Моника много лет избегала публичных мероприятий, но ей нужно было когда-то начинать личным примером поддерживать всех, кого затюкали интернет-тролли и другие любители анонимно кинуть камень в ближнего. В этом теперь заключалась ее работа. Незадолго до церемонии Левински объявила, что ее назначили стратегическим советником фонда помощи жертвам виртуальных издевательств Bystander Revolution. «В 1998 году я стала «пациентом зеро» новой социальной болезни, – сказала Моника. – Благодаря Интернету все кому не лень травили, оскорбляли и стыдили меня двадцать лет. И теперь я хочу громко сказать товарищам по несчастью: не отчаивайтесь, это можно пережить».
10 лет одиночества
«Если бы два года назад кто-то сказал мне, что я буду посещать публичные мероприятия и произносить речи, я бы рассмеялась ему в лицо», – призналась Моника, комментируя свое возвращение к активной социальной жизни. После скандала с Клинтоном она попыталась начать все заново: создала линию сумок ручной работы, участвовала в рекламной кампании средств для похудения, вела романтическое телешоу Mr. Personality... Искала достойного мужчину, чтобы создать семью, родить. Но к 2005 году убедилась, что ее попытки обречены на провал. Бойфренды – в частности, режиссер Мик Рид и продюсер Джефф Боггз – видели в ней лишь источник дешевой славы. «Ни один мужчина в здравом уме не сможет уважать ее достаточно, чтобы взять в жены», – глумились таблоиды.
С каждой новой неудачей Моника все дальше соскальзывала в бездну депрессии, которую на разных этапах запивала алкоголем, заедала фастфудом и таблетками, пока не поняла, что в Лос-Анджелесе и Нью-Йорке ей светит только психиатрическая клиника. Она уехала в Лондон и поступила в Школу экономики на курс социальной психологии, решив, что новые знания со временем помогут ей переломить общественное мнение. Вернувшись в Америку, выбрала местом жительства провинциальный Портленд. «Это не сработало, – вспоминает Моника. – Я нигде не могла найти работу. Из-за «той истории», как ее тактично называли работодатели... Если же меня брали, то только ради эпатажа и привлечения прессы, что было неприемлемо».
В 2012 году она опять обосновалась в Нью-Йорке. Продала квартиру в Гринвич-Виллидж и переехала жить к матери, только что похоронившей второго мужа. На редких уличных фотографиях Моника выглядела типичной старой девой – располневшей, неухоженной, одинокой и сломленной...
Благородная цель
Весной 2014 года Моника после десяти с лишним лет молчания вдруг дала откровенное интервью журналу Vanity Fair. Во вступительном слове она написала: «Ходят слухи, что Билл Клинтон заплатил мне, чтобы я помалкивала. Вовсе нет. Просто я слишком долго ходила вокруг моего прошлого на цыпочках. Но теперь я готова написать для своей истории другой финал, не тот, который кажется вам очевидным. Я собираюсь высунуть голову из-за парапета, вернуть жизни смысл и поставить прошлое на службу благородной цели. Чего мне это будет стоить, скоро узнаем».

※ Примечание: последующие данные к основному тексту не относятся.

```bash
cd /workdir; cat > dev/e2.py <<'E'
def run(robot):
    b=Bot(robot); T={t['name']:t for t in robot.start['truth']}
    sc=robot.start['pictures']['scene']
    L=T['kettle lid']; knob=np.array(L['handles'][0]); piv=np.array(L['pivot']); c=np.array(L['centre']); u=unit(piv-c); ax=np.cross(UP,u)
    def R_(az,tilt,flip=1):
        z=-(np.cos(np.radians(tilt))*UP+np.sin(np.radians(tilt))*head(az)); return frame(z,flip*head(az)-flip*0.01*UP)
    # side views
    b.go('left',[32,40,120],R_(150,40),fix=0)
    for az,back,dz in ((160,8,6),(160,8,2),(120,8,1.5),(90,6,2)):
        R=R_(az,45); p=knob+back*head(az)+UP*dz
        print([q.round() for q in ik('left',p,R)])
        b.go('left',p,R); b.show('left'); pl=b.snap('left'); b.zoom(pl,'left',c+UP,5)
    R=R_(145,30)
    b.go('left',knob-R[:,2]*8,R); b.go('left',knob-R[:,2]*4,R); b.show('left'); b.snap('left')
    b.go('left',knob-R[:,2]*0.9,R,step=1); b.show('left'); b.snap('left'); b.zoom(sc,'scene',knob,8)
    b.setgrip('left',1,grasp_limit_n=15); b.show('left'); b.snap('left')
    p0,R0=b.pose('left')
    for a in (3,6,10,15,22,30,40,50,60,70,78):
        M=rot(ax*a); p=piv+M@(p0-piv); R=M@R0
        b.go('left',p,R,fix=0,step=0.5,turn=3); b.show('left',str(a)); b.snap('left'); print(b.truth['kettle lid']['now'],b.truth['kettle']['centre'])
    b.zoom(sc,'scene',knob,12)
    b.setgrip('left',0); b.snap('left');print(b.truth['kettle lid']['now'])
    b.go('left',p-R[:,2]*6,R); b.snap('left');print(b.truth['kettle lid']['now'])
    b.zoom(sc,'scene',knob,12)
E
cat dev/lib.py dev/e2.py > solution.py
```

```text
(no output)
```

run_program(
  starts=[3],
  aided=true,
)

Оказалось, Моника думала о выходе из подполья с 2010 года – с того дня, когда прочла в газетах историю 18-летнего студента Тайлера Клементи, совершившего самоубийство из-за виртуальной травли. «Этот случай потряс мою маму, – рассказывает Левински. – Память сразу вернула ее в 1998 год, когда она не отходила от меня ни на шаг из страха, что я покончу с собой. Я никогда не пыталась, но у меня были такие мысли. Мы с ней обе знаем, с какой легкостью можно раздавить человека грузом стыда и осуждения, буквально затравить его до смерти. После долгих разговоров с мамой о случае с Тайлером и других подобных трагедиях, которых с каждым годом становилось все больше, пережитое предстало передо мной в ином свете. Я подумала: какое право я имею и дальше вариться в собственном соку, если мой опыт может помочь кому-то пережить унижение, спасти чье-то будущее?»